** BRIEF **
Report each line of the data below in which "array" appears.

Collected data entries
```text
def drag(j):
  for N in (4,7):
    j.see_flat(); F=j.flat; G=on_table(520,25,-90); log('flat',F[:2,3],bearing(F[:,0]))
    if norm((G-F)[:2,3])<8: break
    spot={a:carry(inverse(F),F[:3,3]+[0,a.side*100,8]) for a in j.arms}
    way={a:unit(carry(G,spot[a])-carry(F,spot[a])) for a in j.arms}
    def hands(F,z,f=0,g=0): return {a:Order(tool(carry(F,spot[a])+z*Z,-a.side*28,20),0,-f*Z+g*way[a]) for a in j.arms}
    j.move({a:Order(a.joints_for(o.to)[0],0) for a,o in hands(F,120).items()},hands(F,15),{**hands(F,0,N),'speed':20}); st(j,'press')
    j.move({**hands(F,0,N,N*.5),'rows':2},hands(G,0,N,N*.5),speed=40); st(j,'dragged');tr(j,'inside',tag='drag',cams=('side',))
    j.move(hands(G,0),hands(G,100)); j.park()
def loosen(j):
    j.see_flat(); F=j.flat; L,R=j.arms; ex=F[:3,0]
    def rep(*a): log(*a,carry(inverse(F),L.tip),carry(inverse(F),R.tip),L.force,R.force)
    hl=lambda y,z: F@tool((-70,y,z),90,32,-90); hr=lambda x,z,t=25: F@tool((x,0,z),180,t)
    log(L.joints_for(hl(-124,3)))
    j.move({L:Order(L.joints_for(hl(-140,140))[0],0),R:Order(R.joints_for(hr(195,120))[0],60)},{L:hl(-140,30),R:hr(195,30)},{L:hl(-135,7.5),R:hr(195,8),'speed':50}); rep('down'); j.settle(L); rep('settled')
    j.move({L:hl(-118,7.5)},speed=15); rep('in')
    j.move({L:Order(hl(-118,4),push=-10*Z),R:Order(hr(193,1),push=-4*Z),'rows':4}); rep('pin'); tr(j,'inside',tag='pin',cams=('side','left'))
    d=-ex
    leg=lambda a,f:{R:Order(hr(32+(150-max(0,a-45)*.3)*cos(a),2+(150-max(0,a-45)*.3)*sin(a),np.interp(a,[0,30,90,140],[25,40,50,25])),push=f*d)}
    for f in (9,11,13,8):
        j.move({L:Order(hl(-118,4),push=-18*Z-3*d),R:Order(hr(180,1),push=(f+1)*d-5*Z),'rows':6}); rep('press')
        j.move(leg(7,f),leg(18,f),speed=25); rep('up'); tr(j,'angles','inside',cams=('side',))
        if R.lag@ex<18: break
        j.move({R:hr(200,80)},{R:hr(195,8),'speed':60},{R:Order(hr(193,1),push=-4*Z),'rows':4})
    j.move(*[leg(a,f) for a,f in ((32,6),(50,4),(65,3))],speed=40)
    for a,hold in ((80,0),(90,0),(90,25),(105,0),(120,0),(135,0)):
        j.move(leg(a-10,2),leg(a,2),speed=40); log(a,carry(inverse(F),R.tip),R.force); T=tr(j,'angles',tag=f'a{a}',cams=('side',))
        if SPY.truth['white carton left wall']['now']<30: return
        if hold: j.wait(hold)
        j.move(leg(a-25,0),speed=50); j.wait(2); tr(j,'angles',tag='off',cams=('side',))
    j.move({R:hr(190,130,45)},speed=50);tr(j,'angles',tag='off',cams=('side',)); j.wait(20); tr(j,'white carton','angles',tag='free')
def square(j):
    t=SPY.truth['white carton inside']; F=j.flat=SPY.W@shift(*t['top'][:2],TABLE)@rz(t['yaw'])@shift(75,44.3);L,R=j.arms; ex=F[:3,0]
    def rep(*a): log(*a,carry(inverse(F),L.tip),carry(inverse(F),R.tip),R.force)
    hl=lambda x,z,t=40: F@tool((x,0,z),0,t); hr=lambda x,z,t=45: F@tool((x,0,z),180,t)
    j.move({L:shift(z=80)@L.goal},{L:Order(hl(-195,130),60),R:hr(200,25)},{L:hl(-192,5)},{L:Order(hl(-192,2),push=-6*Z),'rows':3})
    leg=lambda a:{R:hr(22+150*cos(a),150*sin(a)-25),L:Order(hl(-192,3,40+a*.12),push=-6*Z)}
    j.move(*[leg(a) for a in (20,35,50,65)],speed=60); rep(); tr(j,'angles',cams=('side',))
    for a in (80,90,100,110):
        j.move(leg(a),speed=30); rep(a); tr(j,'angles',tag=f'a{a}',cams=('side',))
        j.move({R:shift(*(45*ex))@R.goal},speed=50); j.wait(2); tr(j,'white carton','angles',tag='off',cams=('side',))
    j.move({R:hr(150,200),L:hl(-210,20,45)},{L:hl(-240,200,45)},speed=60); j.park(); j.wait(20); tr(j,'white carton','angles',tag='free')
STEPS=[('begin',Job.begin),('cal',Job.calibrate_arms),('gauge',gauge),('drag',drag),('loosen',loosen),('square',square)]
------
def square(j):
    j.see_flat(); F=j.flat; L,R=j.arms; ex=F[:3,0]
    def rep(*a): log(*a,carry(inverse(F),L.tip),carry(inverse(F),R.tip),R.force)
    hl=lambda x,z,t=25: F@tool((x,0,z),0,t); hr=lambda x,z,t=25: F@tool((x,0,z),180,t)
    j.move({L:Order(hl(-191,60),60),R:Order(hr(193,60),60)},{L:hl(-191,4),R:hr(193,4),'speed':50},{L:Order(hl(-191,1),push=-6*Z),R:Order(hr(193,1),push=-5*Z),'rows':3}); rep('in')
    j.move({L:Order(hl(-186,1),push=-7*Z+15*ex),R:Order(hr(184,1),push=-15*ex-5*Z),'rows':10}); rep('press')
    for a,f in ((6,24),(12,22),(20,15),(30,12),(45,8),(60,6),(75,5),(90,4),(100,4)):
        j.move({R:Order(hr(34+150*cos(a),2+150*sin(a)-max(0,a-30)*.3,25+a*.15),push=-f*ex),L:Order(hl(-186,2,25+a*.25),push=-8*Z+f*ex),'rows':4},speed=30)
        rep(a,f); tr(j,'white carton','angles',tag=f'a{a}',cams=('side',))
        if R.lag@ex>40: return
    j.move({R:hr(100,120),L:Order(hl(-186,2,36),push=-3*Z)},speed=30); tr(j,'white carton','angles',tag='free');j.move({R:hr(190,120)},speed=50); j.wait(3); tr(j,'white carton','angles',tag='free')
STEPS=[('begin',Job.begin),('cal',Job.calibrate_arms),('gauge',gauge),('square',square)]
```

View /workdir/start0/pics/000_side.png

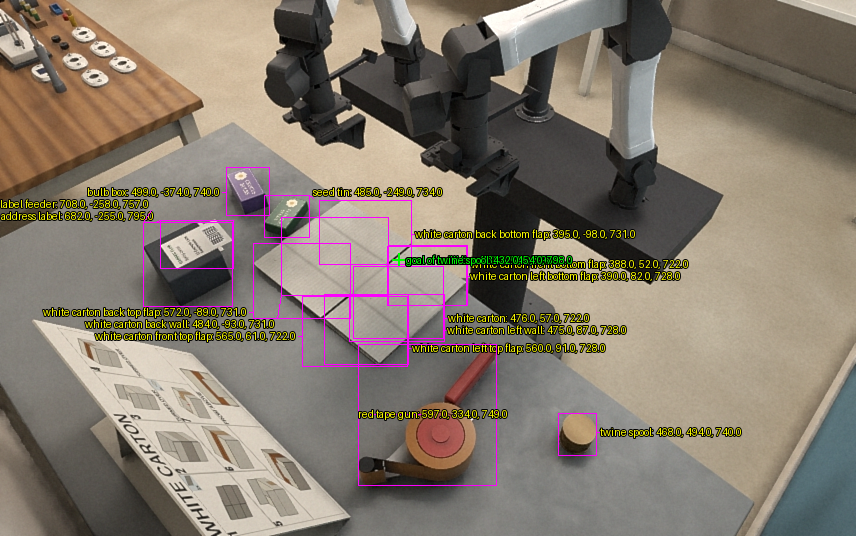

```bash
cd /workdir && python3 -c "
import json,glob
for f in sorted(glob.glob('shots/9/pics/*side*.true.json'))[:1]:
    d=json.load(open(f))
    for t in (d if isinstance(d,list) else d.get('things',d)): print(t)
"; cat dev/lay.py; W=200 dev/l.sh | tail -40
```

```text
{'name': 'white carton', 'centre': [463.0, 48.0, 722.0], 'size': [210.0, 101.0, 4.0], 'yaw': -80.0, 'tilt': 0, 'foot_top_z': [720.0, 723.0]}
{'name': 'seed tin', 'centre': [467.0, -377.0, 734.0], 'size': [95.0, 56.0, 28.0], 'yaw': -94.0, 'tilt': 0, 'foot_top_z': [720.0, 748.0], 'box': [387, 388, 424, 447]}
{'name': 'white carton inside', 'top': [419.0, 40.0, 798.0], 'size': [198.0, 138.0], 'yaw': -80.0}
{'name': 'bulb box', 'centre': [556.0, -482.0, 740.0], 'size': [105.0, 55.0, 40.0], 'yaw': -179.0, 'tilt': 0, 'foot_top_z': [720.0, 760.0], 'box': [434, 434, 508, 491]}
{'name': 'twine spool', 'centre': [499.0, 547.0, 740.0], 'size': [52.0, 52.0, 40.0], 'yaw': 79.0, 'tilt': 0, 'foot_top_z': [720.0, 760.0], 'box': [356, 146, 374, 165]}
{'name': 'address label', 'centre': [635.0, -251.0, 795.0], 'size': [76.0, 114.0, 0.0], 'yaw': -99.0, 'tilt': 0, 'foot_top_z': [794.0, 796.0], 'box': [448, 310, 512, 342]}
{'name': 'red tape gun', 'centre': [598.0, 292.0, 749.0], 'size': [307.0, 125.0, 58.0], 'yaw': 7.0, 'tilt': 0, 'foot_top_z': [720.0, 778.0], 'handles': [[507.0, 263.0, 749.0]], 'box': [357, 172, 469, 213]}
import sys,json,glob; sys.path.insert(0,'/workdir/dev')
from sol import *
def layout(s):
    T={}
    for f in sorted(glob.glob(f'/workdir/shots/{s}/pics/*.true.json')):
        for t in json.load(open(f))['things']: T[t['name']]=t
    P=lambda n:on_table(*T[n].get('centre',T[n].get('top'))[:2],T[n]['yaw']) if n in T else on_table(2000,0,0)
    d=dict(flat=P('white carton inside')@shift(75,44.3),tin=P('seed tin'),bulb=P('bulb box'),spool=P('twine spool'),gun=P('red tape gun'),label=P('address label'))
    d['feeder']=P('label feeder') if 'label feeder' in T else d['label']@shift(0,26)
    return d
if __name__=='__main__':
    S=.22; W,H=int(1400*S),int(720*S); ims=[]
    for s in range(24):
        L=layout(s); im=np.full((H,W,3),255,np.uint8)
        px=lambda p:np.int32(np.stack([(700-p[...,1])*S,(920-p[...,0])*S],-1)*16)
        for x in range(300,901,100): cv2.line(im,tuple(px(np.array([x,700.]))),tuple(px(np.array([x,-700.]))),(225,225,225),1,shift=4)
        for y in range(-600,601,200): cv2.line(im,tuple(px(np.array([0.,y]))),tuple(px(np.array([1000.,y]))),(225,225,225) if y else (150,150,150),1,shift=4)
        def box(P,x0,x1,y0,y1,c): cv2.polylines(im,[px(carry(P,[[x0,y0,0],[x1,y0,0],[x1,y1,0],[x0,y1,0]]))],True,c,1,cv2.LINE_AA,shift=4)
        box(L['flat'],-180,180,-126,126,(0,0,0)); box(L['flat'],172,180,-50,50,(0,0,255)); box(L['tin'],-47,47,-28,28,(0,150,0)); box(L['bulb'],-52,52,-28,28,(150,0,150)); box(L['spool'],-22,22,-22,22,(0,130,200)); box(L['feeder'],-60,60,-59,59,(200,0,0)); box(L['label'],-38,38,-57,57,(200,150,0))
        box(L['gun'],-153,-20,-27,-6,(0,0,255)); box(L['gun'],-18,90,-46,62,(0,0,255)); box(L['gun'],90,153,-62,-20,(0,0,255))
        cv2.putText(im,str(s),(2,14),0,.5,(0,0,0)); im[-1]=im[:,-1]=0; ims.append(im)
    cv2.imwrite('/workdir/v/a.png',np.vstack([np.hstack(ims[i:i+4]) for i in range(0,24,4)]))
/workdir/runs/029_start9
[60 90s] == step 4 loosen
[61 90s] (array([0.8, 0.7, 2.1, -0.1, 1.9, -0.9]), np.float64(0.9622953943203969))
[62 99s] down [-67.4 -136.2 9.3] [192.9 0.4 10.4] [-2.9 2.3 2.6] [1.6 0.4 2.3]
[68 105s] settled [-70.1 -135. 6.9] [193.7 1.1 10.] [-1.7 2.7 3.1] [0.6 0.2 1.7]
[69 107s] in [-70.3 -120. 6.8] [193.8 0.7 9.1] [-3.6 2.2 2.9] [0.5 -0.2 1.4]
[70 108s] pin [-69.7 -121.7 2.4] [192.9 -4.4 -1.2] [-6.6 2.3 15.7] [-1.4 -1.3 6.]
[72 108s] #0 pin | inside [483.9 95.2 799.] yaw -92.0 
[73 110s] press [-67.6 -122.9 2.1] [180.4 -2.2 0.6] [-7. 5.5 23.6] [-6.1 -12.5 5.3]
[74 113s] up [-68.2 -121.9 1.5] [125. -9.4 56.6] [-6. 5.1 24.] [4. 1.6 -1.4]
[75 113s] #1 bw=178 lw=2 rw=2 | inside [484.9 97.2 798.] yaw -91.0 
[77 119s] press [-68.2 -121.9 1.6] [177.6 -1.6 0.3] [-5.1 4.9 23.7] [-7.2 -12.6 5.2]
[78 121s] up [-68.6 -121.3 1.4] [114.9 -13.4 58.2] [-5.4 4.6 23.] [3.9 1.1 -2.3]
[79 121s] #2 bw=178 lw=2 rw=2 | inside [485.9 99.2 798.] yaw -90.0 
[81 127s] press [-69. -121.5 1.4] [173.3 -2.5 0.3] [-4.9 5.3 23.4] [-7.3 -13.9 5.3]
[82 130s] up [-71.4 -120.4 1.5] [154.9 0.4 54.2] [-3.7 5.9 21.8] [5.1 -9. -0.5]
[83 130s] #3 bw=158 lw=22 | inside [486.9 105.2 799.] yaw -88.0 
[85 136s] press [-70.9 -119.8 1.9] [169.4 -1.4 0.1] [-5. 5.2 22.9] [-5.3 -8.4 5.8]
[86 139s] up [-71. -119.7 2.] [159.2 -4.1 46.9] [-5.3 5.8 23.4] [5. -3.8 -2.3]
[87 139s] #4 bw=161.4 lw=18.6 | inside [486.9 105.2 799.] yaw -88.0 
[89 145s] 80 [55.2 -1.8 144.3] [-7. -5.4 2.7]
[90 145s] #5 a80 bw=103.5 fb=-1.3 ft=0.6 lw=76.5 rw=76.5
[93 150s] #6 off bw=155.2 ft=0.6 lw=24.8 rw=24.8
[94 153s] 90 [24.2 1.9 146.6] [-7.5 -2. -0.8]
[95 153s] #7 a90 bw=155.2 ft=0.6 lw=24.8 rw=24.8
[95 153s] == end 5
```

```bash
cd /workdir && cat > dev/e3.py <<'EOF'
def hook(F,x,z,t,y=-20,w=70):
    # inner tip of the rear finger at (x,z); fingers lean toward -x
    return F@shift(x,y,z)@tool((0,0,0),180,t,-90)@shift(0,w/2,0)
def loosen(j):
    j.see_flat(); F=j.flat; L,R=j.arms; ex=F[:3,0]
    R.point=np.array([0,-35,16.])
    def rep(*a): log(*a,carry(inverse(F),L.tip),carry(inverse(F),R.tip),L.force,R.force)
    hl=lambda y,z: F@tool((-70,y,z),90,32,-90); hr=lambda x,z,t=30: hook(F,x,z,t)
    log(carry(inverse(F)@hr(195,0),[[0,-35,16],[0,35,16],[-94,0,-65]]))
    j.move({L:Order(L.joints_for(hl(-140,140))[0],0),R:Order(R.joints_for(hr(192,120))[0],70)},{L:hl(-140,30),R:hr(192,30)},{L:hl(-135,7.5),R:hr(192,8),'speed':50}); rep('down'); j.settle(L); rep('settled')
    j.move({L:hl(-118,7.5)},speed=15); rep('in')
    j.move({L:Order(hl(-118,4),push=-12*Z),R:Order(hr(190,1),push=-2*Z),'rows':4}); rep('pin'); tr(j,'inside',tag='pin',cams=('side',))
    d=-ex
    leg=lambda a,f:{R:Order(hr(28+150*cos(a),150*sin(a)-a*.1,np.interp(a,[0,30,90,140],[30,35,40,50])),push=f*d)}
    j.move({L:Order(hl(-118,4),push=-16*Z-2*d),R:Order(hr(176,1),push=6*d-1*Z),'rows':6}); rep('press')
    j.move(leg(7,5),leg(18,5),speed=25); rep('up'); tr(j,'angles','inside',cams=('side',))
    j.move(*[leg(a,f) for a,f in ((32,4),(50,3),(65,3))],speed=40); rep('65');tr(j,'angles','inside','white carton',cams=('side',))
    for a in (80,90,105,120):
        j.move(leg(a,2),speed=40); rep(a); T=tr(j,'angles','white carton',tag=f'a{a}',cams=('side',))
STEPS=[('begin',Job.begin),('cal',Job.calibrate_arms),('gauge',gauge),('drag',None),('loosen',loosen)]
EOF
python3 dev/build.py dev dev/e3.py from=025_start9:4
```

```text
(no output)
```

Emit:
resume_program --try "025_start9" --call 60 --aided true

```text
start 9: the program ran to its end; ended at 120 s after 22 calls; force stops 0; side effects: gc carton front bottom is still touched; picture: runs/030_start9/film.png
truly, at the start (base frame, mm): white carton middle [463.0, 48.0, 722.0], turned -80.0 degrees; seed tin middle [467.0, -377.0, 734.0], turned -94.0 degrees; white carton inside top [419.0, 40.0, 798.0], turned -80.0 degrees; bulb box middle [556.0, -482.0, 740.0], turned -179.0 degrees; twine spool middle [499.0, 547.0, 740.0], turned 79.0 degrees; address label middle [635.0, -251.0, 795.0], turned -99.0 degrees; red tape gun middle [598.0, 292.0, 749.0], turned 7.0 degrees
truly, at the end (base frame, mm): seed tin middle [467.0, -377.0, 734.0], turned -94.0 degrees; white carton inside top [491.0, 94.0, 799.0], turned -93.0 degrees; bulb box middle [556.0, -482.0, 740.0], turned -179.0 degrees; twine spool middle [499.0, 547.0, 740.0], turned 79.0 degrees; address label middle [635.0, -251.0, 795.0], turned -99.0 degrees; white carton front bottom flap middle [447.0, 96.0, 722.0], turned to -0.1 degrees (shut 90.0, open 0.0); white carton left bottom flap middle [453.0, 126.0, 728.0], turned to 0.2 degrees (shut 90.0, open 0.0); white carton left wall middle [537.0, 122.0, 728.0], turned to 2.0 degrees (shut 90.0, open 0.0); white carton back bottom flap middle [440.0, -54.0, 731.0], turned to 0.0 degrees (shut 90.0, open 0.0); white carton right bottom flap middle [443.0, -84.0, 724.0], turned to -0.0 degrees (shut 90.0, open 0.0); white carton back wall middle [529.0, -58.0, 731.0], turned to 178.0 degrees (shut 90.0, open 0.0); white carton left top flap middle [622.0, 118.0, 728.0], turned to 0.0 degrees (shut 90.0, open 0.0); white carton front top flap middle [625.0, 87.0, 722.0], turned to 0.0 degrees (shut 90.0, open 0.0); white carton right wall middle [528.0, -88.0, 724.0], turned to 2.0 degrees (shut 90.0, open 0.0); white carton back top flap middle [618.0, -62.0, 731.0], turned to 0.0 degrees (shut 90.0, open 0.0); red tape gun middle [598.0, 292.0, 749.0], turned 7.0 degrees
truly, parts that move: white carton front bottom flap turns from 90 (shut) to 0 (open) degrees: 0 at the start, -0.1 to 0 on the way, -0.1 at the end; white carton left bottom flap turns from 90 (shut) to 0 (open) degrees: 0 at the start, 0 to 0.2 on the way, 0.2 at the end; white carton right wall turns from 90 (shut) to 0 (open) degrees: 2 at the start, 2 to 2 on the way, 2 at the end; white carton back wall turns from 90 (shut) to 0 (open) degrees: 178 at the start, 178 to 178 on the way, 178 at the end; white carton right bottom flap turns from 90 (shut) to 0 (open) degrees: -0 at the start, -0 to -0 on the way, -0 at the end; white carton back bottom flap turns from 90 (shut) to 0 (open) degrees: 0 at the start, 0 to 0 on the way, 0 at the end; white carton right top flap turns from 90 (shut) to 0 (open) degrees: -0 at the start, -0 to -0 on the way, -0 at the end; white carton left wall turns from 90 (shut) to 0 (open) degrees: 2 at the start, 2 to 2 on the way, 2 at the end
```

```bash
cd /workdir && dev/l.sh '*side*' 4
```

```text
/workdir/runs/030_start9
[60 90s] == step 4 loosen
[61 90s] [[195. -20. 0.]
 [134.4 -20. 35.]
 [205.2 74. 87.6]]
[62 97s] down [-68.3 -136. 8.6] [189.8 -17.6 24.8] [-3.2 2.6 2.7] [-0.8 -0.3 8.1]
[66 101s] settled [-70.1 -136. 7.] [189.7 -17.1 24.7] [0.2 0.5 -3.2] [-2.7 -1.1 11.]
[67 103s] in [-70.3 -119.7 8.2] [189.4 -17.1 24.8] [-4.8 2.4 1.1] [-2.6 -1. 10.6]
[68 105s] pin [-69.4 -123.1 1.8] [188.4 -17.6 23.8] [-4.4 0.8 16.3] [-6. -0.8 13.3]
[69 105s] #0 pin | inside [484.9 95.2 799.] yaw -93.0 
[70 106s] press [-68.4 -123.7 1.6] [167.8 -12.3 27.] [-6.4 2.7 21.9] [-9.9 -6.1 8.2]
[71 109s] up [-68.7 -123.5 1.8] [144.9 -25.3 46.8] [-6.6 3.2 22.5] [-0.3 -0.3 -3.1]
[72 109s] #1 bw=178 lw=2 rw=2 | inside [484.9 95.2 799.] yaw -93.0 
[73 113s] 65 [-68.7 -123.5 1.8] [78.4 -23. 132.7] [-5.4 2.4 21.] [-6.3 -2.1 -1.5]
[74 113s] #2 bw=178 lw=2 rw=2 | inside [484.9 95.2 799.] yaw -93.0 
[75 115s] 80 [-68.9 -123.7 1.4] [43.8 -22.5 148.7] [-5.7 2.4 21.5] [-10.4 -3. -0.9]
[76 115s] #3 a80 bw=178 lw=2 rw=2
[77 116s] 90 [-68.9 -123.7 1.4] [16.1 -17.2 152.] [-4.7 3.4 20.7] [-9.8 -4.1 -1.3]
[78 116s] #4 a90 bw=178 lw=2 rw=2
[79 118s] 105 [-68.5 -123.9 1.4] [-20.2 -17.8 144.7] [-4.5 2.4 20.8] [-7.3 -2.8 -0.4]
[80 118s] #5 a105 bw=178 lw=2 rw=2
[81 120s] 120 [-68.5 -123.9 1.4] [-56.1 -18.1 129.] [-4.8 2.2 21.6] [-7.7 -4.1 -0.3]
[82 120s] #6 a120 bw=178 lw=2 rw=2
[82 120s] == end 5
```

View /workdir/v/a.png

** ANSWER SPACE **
        for x in range(300,901,100): cv2.line(im,tuple(px(np.array([x,700.]))),tuple(px(np.array([x,-700.]))),(225,225,225),1,shift=4)
        for y in range(-600,601,200): cv2.line(im,tuple(px(np.array([0.,y]))),tuple(px(np.array([1000.,y]))),(225,225,225) if y else (150,150,150),1,shift=4)
[61 90s] (array([0.8, 0.7, 2.1, -0.1, 1.9, -0.9]), np.float64(0.9622953943203969))
    R.point=np.array([0,-35,16.])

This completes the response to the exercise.